I get this is a very easy proof but I'm trying to practice. Basically, I'm looking for feedback on this proof and insight on a possibly different way of doing this. Apologies in advance about the formatting.
My work:
By induction, consider $r=1$. This gives us the sequence $\frac{1}{n}$. By previous work, we know this sequence converges to $0$. Assuming $\frac{1}{n^k}$ is true for all $k$ in the natural numbers. I want to prove $\frac{1}{n^{k+1}}$ is true. This will establish that $\frac{1}{n^{r+1}}$ is also true. Let $ε$ be an arbitrary positive real number. Choose $N^{k+1}>\frac{1}{ε}$ where $N$ is also a natural number. Then whenever $n^{k+1}≥N^{k+1}$ we have:
$|\frac{1}{n^{k+1}}-0|=\frac{1}{n^{k+1}}≤\frac{1}{N^{k+1}}<ε$.

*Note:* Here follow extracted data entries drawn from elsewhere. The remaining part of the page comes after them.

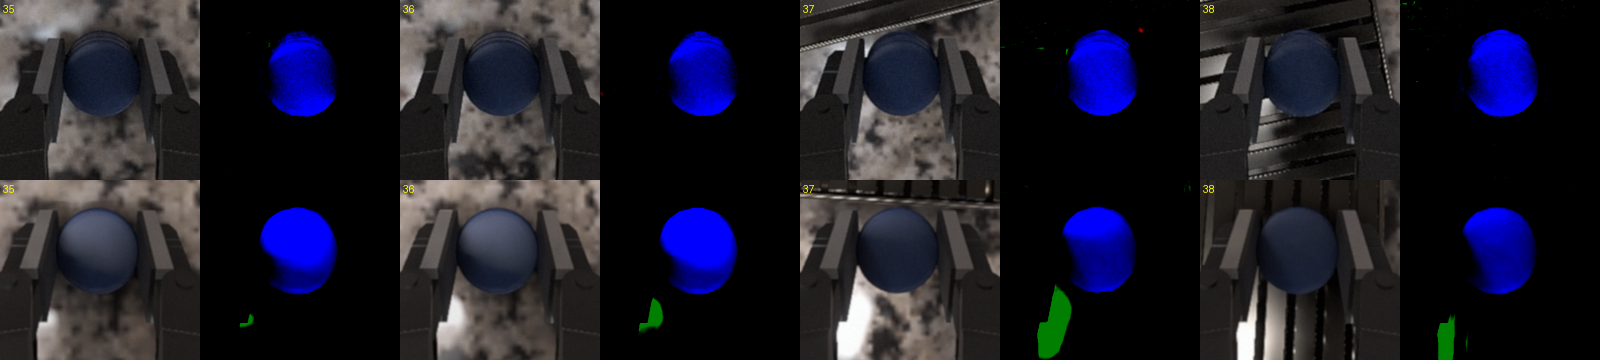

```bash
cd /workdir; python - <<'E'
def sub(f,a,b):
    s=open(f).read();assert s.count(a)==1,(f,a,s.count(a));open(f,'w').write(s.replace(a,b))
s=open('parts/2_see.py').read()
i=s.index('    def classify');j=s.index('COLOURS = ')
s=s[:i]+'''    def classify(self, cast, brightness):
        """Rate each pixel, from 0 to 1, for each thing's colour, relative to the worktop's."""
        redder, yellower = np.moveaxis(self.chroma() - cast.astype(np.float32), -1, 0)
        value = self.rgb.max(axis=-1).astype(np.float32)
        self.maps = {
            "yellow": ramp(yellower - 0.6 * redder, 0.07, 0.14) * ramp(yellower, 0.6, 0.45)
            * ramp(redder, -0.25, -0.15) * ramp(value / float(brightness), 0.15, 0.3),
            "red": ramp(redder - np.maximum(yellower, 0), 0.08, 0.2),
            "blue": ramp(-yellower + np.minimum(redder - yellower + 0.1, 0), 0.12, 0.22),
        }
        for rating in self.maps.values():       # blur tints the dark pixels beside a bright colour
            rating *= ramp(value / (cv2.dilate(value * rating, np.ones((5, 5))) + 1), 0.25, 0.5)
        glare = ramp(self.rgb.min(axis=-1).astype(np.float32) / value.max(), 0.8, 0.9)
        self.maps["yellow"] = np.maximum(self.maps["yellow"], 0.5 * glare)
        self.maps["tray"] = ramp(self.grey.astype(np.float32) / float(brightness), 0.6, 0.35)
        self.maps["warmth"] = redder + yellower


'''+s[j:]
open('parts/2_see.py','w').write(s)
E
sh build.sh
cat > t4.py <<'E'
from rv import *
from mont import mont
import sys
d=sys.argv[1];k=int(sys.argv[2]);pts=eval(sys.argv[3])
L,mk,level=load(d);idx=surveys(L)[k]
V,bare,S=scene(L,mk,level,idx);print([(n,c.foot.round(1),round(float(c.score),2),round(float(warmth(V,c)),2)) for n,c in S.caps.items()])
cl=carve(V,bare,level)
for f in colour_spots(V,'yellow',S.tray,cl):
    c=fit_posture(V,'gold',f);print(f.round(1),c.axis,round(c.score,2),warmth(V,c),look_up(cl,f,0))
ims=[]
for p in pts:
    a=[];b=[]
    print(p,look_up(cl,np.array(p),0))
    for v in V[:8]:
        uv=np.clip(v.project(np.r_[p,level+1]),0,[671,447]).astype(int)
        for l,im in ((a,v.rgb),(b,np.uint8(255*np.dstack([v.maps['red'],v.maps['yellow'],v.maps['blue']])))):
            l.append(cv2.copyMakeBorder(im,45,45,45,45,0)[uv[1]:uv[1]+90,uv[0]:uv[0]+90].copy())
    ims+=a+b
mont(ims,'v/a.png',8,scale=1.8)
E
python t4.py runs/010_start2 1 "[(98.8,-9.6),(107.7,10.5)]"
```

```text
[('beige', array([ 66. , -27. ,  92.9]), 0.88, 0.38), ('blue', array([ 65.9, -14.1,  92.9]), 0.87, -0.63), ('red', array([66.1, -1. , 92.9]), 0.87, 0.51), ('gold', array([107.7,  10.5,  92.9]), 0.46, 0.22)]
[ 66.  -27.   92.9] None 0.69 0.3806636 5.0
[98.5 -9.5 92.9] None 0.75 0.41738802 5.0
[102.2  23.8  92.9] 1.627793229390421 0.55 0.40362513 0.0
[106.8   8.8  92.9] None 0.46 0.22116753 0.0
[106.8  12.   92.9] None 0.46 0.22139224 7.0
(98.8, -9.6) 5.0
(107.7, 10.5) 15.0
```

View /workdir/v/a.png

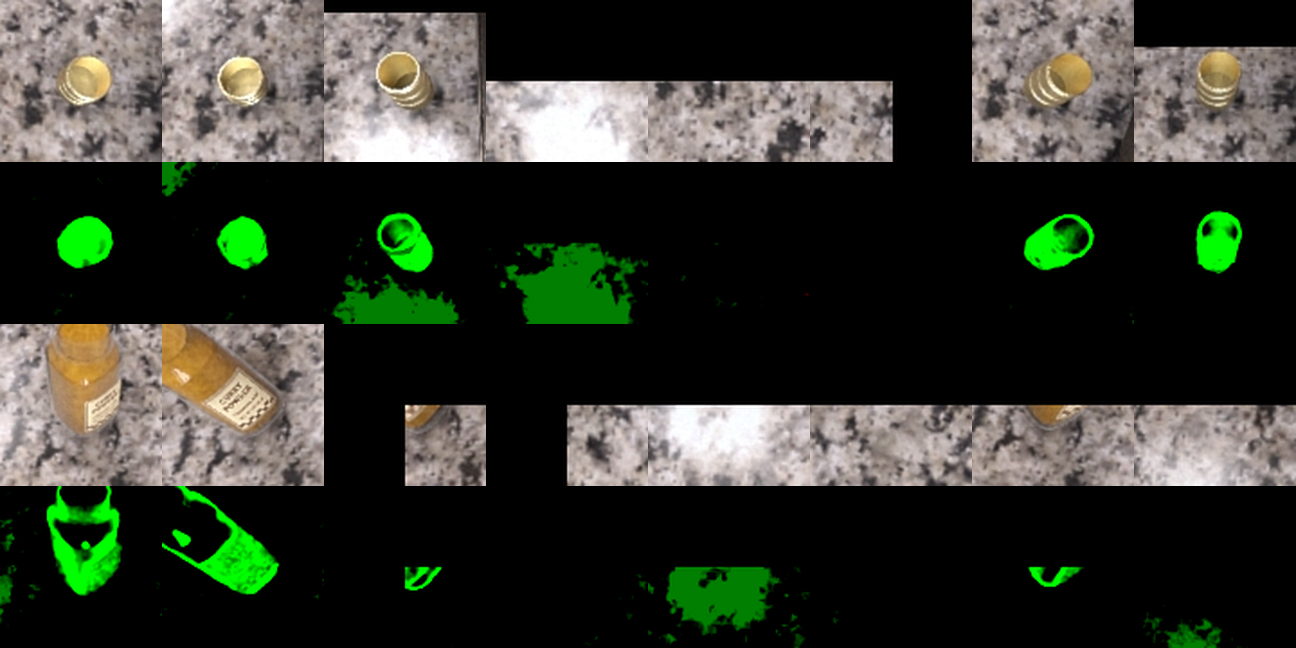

Thus, the limit of $\frac{1}{n^r}$ is $0$.
For all $n \in \mathbb{N}$ $$n \leq n^{r}$$ for all $r \in \mathbb{N}$ fixed. So $$\frac{1}{n^{r}} \leq \frac{1}{n}$$ for all $r \in \mathbb{N}$ fixed.
If you prove that $\lim \frac{1}{n} = 0$, the result follows for all $r \in \mathbb{N}$.